Up@dawn 2.0

Monday, February 16, 2026

Prez's Day

David McCullough quotes Abigail Adams on George Washington:

"He is polite with dignity, affable without familiarity, distant without haughtiness, grave without austerity, modest, wise, and good. He was a good man. There are traits in his character which perfectly fit him for the exalted station he holds." Thr 


That's the sort of character we need in the White House.


And it's their great-grandson Henry's birthday...

It’s the birthday of the writer Henry Adams, whose memoir, The Education of Henry Adams (1918), came out the year he died. He was the great-grandson of John Adams, and the grandson of John Quincy Adams, which left the sensitive, introverted boy burdened by an almost stultifying sense of responsibility to play a prominent part in the world. But Adams preferred to be an observer only, later writing of himself that he “never got to the point of playing the game at all; he lost himself in the study of it, watching the errors of the players.” After attending Harvard, he traveled extensively through Europe, became a political journalist for a time, and eventually returned to his alma mater in 1870 to teach medieval history.

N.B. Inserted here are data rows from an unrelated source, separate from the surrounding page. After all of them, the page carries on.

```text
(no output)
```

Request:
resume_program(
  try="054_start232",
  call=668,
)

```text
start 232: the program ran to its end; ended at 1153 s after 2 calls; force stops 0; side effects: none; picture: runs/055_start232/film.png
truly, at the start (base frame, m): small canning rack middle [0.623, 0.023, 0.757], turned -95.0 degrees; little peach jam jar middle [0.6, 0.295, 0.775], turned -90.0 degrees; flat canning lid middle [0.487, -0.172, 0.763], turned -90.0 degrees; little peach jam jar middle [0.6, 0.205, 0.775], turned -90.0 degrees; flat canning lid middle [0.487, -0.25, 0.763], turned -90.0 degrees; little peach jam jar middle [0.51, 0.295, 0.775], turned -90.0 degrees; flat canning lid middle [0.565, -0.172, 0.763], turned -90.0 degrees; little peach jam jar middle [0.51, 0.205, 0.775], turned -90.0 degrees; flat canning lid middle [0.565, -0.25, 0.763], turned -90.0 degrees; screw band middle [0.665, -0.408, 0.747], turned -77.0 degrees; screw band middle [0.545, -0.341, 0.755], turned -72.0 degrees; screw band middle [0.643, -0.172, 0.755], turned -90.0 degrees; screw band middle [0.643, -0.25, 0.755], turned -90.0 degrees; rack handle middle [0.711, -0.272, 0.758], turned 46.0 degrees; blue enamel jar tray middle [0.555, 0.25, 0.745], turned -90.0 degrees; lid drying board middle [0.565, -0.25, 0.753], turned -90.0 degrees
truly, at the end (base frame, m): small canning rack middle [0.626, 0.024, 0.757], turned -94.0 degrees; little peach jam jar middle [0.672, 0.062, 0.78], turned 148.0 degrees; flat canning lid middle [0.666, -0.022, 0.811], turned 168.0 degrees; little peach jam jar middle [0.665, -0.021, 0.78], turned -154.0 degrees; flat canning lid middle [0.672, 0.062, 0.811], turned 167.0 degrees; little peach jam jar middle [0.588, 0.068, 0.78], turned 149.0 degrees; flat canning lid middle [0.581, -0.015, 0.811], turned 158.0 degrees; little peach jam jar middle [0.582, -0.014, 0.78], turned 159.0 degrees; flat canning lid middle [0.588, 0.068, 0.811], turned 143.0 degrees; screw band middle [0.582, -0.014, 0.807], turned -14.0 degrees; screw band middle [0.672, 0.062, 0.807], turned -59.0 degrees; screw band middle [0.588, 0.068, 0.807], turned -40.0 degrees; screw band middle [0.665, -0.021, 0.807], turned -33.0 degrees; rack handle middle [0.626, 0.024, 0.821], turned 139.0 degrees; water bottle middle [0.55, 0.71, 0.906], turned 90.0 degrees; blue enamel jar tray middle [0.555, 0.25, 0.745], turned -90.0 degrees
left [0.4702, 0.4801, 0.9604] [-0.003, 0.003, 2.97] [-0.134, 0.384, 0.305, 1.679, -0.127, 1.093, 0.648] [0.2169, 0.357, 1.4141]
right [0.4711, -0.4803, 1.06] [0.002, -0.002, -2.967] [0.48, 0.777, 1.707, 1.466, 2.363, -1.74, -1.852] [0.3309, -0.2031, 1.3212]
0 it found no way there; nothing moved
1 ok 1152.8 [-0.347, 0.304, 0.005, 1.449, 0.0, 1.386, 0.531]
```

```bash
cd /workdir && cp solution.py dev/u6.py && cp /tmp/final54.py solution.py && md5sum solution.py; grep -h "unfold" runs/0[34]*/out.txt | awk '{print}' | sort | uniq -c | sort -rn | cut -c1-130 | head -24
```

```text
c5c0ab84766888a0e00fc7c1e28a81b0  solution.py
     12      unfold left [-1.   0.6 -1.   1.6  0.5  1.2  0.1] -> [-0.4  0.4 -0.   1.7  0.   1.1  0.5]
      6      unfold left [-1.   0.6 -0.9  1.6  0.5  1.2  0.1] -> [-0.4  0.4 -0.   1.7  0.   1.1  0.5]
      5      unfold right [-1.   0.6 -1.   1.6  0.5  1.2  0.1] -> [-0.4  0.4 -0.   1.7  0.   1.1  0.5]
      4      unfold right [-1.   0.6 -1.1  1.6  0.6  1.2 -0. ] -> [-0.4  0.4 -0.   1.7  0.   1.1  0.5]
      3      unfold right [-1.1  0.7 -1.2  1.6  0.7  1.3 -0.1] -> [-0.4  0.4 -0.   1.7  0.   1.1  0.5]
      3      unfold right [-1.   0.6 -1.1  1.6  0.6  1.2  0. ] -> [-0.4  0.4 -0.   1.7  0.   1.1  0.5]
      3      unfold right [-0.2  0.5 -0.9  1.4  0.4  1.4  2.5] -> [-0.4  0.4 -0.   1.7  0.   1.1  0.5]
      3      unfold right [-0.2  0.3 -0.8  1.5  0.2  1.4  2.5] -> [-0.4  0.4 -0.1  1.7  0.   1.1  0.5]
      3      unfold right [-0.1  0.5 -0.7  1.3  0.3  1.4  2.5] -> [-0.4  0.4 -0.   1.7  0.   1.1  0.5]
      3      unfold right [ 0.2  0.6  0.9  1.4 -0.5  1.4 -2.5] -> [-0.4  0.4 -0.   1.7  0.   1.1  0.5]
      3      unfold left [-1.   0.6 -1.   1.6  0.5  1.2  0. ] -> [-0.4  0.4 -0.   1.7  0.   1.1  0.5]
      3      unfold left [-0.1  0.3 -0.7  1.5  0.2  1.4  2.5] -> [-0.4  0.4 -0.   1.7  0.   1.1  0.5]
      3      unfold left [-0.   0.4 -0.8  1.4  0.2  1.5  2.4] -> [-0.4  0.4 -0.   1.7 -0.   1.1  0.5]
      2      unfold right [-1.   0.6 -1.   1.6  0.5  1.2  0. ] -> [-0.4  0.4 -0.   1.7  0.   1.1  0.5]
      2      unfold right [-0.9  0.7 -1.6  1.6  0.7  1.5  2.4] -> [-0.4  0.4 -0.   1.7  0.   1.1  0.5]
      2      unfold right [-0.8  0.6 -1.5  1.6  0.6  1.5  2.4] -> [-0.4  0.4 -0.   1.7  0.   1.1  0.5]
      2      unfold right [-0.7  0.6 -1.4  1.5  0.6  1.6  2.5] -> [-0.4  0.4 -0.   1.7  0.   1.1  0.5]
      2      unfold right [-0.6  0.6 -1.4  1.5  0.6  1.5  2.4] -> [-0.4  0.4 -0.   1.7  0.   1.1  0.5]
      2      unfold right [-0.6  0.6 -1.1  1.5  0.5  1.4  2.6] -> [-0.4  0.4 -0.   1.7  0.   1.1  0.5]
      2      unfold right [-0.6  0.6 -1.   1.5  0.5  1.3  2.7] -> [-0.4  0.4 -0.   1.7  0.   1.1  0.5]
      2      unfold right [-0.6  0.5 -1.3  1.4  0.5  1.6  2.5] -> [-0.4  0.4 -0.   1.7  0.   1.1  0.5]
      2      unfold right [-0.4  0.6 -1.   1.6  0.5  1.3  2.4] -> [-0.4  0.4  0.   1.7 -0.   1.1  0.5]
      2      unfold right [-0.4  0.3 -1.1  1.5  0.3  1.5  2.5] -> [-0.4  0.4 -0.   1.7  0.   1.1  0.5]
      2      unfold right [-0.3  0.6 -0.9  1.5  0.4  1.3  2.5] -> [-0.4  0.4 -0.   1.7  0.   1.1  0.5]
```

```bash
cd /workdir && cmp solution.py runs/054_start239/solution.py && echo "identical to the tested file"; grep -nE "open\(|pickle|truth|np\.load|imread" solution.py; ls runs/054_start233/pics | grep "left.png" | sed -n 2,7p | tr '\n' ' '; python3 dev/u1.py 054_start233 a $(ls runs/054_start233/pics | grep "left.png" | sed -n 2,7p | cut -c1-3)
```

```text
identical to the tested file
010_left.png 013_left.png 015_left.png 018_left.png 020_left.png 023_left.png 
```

He wrote two novels, Democracy (1880), which he published anonymously, and Ester (1884), a comic romantic tale about the battle of the sexes that he published under a pseudonym. He also wrote numerous biographies and The History of the United States of America: 1801–1817 (nine volumes; 1889–1891), which is considered a neglected masterpiece.

Unlike many autobiographies, The Education of Henry Adams is really a record of Adams’s introspection rather than his accomplishments. Adams had long since come to the conclusion that his traditional education had failed to help him come to terms with the changing world — changes that included the discovery of X-rays and radio waves and radioactivity, a world war, and the invention of the automobile — and that was the thrust of his memoir. But, while the memoir was an intimate portrait of his own life, Adams avoided any mention of his wife, Clover, whom he was in love with and who committed suicide 13 years after they married. WA

==


Henry once wrote a pessimistic letter to William James, suggesting that entropy in the universe (according to the 2d law of thermodynamics, etc.) doomed humanity to misery and meaninglessness. 

WJ's reply was classic:
...The "second law" is wholly irrelevant to "history"—save that it sets a terminus—for history is the course of things before that terminus, and all that the second law says is that, whatever the history, it must invest itself between that initial maximum and that terminal minimum of difference in energy-level. As the great irrigation-reservoir empties itself, the whole question for us is that of the distribution of its effects, of which rills to guide it into; and the size of the rills has nothing to do with their significance. Human cerebration is the most important rill we know of, and both the "capacity" and the "intensity" factor thereof may be treated as infinitesimal. Yet the filling of such rills would be cheaply bought by the waste of whole sums spent in getting a little of the down-flowing torrent to enter them. Just so of human institutions—their value has in strict theory nothing whatever to do with their energy-budget—being wholly a question of the form the energy flows through. Though the ultimate state of the universe may be its vital and psychical extinction, there is nothing in physics to interfere with the hypothesis that the penultimate state might be the millennium—in other words a state in which a minimum of difference of energy-level might have its exchanges so skillfully canalisés that a maximum of happy and virtuous consciousness would be the only result. In short, the last expiring pulsation of the universe's life might be, "I am so happy and perfect that I can stand it no longer." You don't believe this and I don't say I do. But I can find nothing in "Energetik" to conflict with its possibility. You seem to me not to discriminate, but to treat quantity and distribution of energy as if they formed one question... Letters of William JamesJune 17, 1910.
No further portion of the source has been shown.